It’s springtime in Western Montana! Which means it’s the start of the season of hiking, fly fishing, mountain biking, camping, etc. This can be a challenging season to fly fish, however it can also be one of the most fun seasons to fly fish. Springtime is challenging, because the river levels and the river’s clarity vary day-to-day, sometimes hour-to-hour. The warmer temps melt the snow, which then brings more water to the river basins as runoff. This runoff causes the tributary creeks that carry it to flow hard and fast, chiseling away the sediment lining the bank, and carrying it downstream, muddying the main river. Sometimes a warm night in April can cause above average flows that muddy the river the next morning. Flows will continue like this until spring runoff eventually takes place, raising the and muddying all the river systems until the main chunk of snowpack has dwindled.
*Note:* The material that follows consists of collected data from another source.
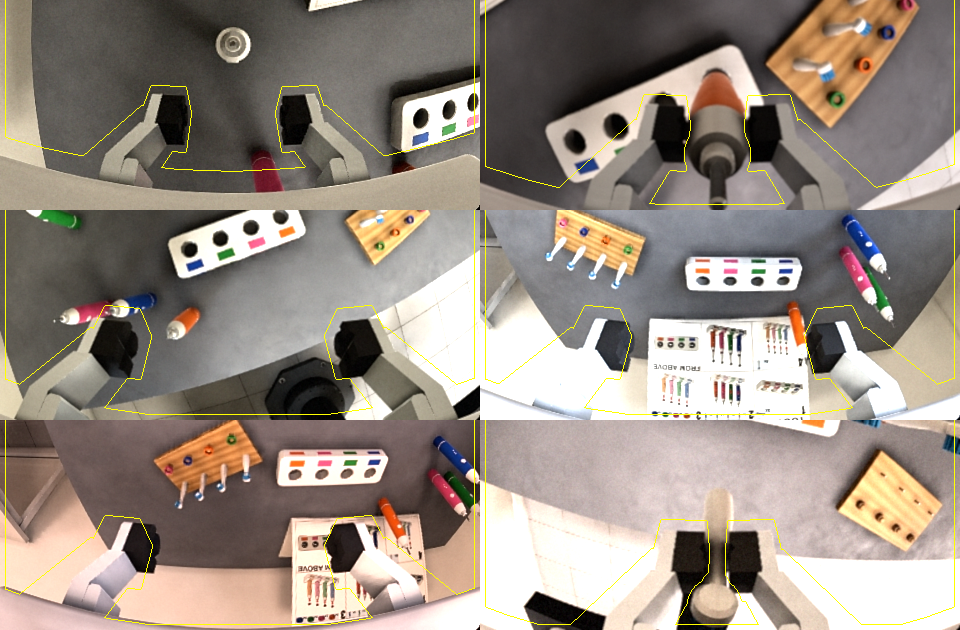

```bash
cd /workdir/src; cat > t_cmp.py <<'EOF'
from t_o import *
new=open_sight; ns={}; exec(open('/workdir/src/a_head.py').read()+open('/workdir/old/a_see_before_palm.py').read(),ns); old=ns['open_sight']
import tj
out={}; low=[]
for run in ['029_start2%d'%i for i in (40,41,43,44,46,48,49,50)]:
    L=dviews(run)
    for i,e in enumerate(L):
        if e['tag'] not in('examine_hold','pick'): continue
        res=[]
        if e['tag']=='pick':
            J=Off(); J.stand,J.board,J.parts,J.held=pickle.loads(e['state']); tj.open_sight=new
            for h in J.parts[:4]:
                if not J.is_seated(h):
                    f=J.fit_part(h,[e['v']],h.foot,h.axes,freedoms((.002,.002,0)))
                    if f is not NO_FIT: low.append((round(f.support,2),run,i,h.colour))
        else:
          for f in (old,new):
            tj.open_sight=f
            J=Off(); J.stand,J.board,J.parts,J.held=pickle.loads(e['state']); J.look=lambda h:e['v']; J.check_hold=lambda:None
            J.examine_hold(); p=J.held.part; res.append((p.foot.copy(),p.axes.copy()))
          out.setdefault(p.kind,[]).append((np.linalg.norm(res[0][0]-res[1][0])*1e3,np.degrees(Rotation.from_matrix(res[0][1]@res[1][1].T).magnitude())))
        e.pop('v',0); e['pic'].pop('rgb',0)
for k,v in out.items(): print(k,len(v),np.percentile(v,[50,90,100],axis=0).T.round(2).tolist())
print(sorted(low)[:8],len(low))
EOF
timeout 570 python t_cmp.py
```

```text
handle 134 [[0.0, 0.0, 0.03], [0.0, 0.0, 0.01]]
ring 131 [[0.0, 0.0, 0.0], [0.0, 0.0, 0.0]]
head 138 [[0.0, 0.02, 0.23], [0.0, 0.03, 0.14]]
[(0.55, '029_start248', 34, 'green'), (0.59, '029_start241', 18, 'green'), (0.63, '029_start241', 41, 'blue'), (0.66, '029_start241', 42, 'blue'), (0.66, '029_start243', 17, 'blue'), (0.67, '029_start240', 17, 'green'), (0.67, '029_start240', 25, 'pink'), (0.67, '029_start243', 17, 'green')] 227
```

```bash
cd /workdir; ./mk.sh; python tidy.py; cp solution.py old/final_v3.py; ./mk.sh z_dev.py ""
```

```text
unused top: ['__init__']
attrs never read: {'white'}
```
When you are out on the water in the spring, you will notice the first signs of the season’s mayflies, and even a few caddis. In parts of Western Montana there is a late-winter/ early-spring stonefly called a Skwala, which can hatch in just enough number that the trout notice, and giving the angler the first big dry fly fishing of the spring season. The mayflies hatching this time of year include blue wing olives and larger drakes, oftentimes called March Browns, but could vary in color from grey to brown, and are just a spring mayfly drake, like the summer’s more ubiquitous green drake or mahogany. In the latter part of April and into the first parts of May, the first hatches of caddis flies will start. The first hatches of caddis on any river can be quite intense, oftentimes called windshield wiper hatches—aptly named because there are so many flies in the air that the angler needs to brush them from his or her sunglasses, to be able to see (It’s a bit of an exaggeration, and for those of you who’ve never experienced it, it’s not quite as Hitchcockian as it sounds, but it’s a rare and special thing).

Thankfully Western Montana and the Bitterroot Valley have knowledgeable fly shops to assist the angler in both tackle and advice.